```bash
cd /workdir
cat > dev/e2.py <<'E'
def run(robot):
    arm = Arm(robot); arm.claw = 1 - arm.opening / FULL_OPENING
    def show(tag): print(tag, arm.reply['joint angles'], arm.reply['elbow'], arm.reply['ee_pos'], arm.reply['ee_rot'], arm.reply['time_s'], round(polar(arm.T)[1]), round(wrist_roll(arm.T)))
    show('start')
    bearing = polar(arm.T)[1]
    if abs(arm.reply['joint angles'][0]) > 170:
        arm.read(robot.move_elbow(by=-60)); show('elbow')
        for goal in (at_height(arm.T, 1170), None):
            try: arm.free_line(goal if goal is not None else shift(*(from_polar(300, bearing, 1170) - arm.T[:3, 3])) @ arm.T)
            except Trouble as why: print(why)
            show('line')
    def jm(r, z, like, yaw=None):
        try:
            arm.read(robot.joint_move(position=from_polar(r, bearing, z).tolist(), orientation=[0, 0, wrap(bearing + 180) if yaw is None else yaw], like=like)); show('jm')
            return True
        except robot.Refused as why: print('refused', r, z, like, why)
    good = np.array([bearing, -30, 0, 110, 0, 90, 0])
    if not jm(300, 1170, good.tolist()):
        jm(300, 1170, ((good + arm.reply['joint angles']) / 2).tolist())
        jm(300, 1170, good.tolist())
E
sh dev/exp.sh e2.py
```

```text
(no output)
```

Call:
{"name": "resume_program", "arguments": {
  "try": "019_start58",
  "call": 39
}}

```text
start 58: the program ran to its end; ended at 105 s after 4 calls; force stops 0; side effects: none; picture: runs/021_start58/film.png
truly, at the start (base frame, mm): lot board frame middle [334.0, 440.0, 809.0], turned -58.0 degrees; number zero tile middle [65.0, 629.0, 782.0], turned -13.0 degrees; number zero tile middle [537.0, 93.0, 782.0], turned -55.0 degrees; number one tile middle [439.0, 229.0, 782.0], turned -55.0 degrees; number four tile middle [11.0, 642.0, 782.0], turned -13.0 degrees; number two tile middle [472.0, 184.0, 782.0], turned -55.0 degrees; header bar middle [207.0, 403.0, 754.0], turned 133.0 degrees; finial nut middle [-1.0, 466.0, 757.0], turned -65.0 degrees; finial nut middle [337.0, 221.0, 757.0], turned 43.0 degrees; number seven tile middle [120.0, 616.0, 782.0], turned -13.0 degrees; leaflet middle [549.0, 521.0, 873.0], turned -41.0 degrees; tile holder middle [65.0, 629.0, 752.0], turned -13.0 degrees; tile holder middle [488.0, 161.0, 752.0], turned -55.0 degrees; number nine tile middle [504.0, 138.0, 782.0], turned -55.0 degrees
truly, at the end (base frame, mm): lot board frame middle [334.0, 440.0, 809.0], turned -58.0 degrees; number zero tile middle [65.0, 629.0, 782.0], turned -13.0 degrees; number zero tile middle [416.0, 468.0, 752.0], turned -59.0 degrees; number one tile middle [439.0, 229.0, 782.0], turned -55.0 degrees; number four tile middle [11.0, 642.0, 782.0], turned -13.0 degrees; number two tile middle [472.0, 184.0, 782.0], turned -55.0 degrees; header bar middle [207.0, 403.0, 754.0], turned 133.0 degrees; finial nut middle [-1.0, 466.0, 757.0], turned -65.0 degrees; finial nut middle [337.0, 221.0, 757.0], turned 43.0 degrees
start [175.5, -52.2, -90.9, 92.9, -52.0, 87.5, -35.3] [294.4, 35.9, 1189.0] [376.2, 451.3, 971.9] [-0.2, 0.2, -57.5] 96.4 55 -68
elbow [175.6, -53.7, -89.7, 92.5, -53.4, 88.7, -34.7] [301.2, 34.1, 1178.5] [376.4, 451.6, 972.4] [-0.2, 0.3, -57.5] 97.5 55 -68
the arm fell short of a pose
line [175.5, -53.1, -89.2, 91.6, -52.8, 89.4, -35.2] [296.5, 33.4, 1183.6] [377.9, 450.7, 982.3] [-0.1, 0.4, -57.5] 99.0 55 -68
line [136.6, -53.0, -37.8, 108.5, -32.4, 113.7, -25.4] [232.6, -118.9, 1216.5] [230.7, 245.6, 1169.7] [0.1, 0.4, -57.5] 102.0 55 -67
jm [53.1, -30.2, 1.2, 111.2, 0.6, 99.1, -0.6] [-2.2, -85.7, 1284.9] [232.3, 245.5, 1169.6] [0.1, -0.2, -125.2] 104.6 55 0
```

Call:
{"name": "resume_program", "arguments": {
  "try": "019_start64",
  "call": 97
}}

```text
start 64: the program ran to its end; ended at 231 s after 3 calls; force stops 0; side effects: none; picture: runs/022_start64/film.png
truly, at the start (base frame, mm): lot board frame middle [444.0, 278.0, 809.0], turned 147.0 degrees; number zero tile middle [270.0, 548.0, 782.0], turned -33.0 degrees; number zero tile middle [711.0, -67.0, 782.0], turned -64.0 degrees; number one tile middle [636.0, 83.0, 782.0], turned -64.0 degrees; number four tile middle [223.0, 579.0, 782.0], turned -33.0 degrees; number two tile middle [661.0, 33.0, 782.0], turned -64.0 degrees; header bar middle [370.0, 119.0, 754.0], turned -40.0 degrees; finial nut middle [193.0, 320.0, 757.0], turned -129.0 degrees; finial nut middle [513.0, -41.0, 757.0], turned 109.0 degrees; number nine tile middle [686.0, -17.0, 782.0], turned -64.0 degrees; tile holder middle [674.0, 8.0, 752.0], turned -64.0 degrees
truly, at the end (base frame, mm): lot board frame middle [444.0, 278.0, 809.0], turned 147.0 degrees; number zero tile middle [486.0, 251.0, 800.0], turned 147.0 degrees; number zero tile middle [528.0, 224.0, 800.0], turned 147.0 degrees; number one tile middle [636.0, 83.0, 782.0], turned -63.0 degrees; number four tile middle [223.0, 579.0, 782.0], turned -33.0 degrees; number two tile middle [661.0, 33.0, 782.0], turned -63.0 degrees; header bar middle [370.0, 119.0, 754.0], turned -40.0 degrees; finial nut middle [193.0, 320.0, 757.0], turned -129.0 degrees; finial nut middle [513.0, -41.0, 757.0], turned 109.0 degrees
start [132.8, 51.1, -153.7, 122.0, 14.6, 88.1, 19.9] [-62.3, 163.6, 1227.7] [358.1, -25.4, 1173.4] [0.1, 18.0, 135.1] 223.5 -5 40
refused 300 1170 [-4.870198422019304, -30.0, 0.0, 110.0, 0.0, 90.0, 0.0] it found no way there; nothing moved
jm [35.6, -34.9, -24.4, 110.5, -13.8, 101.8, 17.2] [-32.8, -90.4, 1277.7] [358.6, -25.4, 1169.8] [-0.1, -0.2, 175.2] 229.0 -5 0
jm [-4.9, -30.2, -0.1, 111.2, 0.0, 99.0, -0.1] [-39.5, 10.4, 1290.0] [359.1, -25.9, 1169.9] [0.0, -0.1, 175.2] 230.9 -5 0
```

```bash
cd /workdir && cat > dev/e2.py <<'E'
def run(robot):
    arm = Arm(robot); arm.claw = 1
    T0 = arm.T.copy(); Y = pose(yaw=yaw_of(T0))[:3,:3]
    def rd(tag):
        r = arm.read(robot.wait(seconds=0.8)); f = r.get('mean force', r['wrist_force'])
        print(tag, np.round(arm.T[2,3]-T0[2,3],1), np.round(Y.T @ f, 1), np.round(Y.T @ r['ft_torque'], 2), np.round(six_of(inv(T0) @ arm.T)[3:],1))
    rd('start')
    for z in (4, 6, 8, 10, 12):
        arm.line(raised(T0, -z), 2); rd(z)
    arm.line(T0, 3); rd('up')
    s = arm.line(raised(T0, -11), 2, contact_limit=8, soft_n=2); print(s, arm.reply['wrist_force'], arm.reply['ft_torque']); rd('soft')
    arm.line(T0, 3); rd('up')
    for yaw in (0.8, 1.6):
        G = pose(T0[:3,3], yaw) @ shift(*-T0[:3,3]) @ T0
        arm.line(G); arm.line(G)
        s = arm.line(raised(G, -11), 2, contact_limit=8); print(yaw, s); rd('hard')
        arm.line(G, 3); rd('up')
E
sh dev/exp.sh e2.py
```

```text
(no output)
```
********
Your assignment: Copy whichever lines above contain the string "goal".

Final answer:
        for goal in (at_height(arm.T, 1170), None):
            try: arm.free_line(goal if goal is not None else shift(*(from_polar(300, bearing, 1170) - arm.T[:3, 3])) @ arm.T)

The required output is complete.